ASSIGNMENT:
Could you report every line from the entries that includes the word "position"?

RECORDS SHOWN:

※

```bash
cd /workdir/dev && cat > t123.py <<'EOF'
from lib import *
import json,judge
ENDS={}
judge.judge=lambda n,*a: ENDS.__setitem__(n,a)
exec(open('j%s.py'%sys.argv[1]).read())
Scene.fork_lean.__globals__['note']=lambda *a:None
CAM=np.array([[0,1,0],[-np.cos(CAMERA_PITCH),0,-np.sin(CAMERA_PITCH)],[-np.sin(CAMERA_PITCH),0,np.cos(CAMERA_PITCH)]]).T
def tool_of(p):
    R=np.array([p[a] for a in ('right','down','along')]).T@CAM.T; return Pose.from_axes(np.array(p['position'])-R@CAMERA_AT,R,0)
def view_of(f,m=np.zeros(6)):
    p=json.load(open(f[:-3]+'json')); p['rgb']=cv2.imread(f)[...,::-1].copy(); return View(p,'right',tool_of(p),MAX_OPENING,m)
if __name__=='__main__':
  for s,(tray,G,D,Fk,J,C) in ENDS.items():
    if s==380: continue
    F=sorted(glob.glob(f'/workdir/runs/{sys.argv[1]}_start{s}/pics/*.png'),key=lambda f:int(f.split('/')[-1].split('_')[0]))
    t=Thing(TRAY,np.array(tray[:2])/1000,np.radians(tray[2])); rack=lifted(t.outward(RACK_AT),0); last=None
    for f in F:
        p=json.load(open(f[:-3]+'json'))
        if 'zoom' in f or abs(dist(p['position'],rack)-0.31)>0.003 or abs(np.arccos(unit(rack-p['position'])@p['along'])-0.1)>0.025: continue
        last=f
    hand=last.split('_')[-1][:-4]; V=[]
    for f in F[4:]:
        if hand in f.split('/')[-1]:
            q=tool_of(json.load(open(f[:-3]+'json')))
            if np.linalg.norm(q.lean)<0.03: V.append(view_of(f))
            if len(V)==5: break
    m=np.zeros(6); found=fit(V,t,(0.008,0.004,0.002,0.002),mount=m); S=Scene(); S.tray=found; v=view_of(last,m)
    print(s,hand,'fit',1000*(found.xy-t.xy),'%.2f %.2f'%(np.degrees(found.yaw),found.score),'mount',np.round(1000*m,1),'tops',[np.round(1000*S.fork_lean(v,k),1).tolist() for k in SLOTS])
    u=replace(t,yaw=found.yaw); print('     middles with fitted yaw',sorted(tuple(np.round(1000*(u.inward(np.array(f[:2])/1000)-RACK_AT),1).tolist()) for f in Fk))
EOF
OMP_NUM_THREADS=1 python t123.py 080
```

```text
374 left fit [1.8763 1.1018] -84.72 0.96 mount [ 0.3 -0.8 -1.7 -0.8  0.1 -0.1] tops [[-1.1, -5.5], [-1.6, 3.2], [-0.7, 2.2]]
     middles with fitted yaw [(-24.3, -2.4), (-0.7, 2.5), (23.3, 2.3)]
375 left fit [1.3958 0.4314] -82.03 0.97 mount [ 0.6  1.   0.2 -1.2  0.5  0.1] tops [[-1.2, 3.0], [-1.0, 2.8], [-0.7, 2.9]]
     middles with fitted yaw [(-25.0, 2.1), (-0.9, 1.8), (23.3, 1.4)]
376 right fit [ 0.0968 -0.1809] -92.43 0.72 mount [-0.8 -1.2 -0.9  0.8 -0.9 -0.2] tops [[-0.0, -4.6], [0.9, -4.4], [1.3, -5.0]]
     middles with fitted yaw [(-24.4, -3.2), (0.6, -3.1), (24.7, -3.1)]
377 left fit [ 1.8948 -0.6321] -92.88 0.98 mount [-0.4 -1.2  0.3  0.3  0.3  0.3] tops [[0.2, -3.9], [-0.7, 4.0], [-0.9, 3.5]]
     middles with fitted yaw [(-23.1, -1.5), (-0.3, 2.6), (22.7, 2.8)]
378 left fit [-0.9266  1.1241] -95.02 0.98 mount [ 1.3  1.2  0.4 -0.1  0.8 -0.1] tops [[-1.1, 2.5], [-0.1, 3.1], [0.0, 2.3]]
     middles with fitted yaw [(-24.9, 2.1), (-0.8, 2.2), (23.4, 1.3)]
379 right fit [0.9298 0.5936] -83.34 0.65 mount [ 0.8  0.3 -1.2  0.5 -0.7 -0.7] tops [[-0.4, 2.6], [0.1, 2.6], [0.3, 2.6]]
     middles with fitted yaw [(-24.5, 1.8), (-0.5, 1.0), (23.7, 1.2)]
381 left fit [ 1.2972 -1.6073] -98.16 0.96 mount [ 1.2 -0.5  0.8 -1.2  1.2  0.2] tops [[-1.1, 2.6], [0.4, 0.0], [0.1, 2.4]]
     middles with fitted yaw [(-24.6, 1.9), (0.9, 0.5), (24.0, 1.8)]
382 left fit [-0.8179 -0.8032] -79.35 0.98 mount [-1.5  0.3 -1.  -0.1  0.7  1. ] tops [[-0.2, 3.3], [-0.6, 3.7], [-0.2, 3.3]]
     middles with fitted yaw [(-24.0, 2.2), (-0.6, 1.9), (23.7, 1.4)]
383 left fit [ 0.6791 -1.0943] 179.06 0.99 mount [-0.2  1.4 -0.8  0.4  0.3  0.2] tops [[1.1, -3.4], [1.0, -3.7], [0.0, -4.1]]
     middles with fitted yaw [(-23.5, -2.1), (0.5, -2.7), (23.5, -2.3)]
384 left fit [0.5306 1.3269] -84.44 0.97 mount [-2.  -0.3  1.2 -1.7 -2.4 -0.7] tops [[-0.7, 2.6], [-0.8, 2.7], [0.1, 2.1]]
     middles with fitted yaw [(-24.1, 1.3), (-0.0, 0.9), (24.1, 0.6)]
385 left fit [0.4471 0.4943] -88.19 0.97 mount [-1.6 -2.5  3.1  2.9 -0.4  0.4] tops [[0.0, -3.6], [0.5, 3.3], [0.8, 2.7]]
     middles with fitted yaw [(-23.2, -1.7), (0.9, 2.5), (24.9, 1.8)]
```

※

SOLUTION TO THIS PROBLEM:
    R=np.array([p[a] for a in ('right','down','along')]).T@CAM.T; return Pose.from_axes(np.array(p['position'])-R@CAMERA_AT,R,0)
        if 'zoom' in f or abs(dist(p['position'],rack)-0.31)>0.003 or abs(np.arccos(unit(rack-p['position'])@p['along'])-0.1)>0.025: continue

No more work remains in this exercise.